Smaller margins on electric cars are being blamed for 40 percent drop in earnings in Q1
April 30, 2025 at 14:31

- VW is celebrating the production of its 1 millionth EV, an ID.3 GTX.
- Electric sales doubled in Europe in the first three months of 2025.
- But EVs are less profitable and have contributed to lower earnings.
Party hats were compulsory headgear at VW’s Zwickau plant in eastern Germany this week. The factory produces six different EVs for various VW Group brands and just built its millionth electric car, an ID.3 GTX hot hatch. But Zwickau’s busy production lines are causing a headache for the bean counters at VW’s Wolfsburg HQ.
The problem is that EVs are expensive to build and deliver smaller margins than equivalent combustion-powered cars. And while electric sales doubling in Europe in the first quarter of 2025 is something to celebrate, some of those sales come at the expense of ICE sales.
Related: VW ID.2 Might Have A Shot In America, But ID.1 Is ‘Highly Unlikely’
As EVs take up a greater proportion of the sales mix – they accounted for one in five VW Group cars in Jan-March – they push profitability down, reducing the margin to 4 percent. And the withdrawal of EV subsidies in many European countries means VW can’t lean on government incentives to allow them to charge more.
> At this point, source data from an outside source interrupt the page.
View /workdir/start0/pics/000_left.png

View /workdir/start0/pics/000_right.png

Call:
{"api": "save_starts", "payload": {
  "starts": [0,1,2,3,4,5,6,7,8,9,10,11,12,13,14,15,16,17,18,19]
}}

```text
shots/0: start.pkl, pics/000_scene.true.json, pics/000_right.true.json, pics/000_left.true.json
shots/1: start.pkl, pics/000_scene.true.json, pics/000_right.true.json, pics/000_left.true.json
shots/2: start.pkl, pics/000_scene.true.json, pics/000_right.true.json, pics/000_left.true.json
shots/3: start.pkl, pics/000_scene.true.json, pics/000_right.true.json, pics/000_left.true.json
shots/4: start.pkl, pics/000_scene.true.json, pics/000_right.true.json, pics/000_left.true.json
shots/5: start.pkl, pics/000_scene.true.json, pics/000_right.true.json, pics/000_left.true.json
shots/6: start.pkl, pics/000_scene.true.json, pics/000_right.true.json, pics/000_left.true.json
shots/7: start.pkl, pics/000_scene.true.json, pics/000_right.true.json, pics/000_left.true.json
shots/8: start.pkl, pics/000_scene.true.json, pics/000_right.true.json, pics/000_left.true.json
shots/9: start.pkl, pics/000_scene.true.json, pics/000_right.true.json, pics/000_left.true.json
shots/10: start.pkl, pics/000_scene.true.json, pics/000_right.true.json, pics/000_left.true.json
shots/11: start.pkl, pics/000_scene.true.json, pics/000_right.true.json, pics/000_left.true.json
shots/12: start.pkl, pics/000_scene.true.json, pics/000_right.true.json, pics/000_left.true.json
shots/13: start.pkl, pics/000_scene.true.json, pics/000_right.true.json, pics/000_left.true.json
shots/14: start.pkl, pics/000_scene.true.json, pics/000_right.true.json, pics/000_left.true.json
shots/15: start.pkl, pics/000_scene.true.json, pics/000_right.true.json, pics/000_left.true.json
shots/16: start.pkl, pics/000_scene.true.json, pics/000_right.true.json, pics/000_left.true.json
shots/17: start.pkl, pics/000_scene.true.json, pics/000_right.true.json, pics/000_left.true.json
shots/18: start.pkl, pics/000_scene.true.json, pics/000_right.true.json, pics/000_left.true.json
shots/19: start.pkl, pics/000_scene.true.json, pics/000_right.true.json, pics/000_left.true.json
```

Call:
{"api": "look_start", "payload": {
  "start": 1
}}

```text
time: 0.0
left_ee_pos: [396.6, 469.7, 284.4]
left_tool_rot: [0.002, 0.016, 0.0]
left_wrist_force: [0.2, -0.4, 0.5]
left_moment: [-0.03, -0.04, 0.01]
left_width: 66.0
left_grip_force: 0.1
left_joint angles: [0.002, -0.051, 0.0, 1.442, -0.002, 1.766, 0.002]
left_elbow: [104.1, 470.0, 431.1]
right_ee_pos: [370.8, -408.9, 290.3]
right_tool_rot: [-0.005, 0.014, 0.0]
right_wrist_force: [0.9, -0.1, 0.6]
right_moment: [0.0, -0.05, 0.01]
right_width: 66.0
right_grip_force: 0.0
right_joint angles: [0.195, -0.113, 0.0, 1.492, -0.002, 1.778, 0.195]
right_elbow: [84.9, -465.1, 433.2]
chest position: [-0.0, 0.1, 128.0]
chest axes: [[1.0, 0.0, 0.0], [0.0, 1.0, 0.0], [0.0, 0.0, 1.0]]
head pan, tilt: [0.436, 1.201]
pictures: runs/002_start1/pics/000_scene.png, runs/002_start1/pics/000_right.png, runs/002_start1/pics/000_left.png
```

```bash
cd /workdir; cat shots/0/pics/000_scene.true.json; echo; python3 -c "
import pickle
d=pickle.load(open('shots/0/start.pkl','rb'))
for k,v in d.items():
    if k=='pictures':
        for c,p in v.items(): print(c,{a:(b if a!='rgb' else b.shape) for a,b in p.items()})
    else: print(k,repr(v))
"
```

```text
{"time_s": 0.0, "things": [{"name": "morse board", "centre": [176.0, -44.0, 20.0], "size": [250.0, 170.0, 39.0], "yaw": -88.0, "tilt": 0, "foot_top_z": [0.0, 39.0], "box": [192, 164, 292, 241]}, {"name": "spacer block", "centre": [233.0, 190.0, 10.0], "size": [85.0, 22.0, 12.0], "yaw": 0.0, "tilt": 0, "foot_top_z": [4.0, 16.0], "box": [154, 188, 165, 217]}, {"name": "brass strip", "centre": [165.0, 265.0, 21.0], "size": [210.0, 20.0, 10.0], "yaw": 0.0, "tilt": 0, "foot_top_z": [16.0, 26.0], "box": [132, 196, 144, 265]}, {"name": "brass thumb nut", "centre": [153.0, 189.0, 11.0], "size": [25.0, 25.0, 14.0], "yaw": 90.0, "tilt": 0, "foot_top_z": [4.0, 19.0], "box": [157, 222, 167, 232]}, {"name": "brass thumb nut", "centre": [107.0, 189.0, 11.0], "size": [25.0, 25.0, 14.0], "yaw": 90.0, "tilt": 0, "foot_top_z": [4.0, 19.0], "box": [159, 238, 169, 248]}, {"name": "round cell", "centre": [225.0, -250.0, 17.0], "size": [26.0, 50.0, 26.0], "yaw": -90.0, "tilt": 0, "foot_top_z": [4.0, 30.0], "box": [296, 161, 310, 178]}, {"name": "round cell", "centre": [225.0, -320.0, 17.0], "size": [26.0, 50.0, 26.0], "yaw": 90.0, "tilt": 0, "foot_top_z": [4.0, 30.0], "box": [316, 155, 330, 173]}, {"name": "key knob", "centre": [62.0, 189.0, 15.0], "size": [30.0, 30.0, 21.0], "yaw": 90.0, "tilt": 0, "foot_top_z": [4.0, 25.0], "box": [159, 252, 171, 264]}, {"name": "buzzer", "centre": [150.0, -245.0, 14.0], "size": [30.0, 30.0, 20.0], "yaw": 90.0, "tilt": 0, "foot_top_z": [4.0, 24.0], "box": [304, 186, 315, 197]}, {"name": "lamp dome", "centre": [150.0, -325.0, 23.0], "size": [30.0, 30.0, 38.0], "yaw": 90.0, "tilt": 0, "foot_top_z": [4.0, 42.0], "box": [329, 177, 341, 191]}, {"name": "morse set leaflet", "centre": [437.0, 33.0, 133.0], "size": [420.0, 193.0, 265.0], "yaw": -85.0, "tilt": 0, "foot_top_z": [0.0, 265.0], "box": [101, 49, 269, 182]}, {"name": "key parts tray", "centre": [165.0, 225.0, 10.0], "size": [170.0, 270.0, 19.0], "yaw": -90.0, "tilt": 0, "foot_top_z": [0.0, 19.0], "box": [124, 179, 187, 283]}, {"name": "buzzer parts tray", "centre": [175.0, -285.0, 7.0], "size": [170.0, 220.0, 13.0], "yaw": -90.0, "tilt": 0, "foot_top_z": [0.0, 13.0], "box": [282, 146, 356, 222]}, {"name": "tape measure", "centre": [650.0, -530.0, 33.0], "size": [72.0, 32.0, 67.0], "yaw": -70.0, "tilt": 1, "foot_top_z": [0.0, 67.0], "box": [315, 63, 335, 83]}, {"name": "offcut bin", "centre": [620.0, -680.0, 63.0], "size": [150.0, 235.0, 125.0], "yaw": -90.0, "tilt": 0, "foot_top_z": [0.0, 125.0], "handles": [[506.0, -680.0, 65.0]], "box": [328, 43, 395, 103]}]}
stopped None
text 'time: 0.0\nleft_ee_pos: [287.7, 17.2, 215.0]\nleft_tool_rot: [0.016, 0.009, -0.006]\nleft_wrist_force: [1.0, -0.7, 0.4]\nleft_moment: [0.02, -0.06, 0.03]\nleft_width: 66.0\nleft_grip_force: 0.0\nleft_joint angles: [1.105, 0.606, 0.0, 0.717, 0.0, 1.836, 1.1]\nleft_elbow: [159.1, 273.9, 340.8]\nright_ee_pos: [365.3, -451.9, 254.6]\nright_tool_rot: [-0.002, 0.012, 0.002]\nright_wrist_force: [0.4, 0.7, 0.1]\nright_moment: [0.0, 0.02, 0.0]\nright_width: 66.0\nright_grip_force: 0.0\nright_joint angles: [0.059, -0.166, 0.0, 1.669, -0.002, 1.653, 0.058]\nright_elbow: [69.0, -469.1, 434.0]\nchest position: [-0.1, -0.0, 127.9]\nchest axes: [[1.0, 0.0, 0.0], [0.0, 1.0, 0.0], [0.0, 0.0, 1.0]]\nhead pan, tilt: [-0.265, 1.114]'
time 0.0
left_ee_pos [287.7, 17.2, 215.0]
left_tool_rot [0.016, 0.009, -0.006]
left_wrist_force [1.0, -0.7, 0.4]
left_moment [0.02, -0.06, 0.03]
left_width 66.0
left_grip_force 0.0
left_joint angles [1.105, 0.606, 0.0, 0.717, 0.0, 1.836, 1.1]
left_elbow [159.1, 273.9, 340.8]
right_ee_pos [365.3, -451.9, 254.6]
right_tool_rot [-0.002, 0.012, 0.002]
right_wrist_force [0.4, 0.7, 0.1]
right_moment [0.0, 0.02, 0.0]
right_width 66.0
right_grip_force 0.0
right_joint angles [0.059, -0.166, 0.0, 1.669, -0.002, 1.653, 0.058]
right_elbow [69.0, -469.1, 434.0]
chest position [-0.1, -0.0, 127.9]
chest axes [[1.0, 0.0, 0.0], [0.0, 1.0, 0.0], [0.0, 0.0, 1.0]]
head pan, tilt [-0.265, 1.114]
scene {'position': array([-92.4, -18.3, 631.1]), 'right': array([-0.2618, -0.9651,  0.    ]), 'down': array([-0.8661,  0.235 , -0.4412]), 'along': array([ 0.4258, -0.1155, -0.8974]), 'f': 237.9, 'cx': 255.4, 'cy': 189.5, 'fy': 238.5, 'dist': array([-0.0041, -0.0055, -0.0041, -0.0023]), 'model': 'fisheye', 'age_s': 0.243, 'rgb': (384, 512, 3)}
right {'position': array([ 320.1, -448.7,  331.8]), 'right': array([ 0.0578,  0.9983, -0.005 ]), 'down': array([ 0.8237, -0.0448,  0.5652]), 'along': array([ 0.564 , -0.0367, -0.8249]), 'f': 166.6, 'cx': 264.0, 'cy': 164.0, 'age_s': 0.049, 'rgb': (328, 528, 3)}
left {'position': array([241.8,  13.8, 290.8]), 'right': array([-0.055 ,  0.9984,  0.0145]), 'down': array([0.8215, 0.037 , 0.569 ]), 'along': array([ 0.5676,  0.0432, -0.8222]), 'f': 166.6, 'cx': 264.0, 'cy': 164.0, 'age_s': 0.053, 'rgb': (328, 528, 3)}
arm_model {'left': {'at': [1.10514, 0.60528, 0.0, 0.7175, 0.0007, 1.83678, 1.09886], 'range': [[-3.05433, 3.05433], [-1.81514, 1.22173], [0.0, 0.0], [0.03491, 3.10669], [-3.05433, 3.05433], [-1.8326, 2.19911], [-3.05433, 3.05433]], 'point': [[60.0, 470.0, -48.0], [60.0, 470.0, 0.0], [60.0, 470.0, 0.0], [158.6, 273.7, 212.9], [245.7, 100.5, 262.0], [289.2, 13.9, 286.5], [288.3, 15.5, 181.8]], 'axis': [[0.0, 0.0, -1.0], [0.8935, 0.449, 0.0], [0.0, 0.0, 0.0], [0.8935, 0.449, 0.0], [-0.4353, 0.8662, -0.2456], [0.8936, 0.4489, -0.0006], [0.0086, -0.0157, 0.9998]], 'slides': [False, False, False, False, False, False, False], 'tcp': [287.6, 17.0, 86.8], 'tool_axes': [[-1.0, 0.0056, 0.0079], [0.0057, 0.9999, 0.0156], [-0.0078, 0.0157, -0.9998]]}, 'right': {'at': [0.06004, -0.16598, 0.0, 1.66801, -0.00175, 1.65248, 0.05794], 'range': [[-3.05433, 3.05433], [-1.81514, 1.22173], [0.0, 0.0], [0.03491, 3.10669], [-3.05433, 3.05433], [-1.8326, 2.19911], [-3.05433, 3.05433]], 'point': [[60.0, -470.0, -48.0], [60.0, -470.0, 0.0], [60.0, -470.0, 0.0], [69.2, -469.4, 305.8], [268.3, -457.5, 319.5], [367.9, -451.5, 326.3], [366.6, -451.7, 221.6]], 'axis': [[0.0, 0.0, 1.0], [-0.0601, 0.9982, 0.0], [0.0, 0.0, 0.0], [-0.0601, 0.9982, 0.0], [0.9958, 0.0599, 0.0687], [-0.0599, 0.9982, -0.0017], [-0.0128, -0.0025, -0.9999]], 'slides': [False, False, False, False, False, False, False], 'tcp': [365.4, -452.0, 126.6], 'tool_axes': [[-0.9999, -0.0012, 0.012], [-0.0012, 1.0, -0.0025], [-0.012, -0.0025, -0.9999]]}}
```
But there is light at the end of the tunnel in the form of the VW ID.2 and its various spinoffs and related EVs. The €25k ($28k) ID.2, which will be built in Spain, goes on sale in 2026 and should be one of the first Western-built EVs to return margins close to an ICE car’s. The baby VW and its sister SUV, plus the Cupra Raval and Skoda Epiq use a new front-wheel drive version of the MEB platform that costs less to produce.

Earlier this month VW revealed that earnings before tax were down 40 percent to €3.1 billion ($3.5 bn) in Q1 even as deliveries increased by 1.4 percent. The company’s finance chief Arno Antlitz partly attributes this to EVs taking a bigger slice of the sales pie.
But President Trump’s tariffs threaten to throw an even bigger spanner in the VW Group’s plans. The constantly-changing US import tariff situation is making it harder for automaker to make financial forecasts for the rest of the year, but VW, which is badly exposed due to Audi and Porsche’s lack of US production sites, has already downgraded primed investors to expect a less successful year than previously anticipated.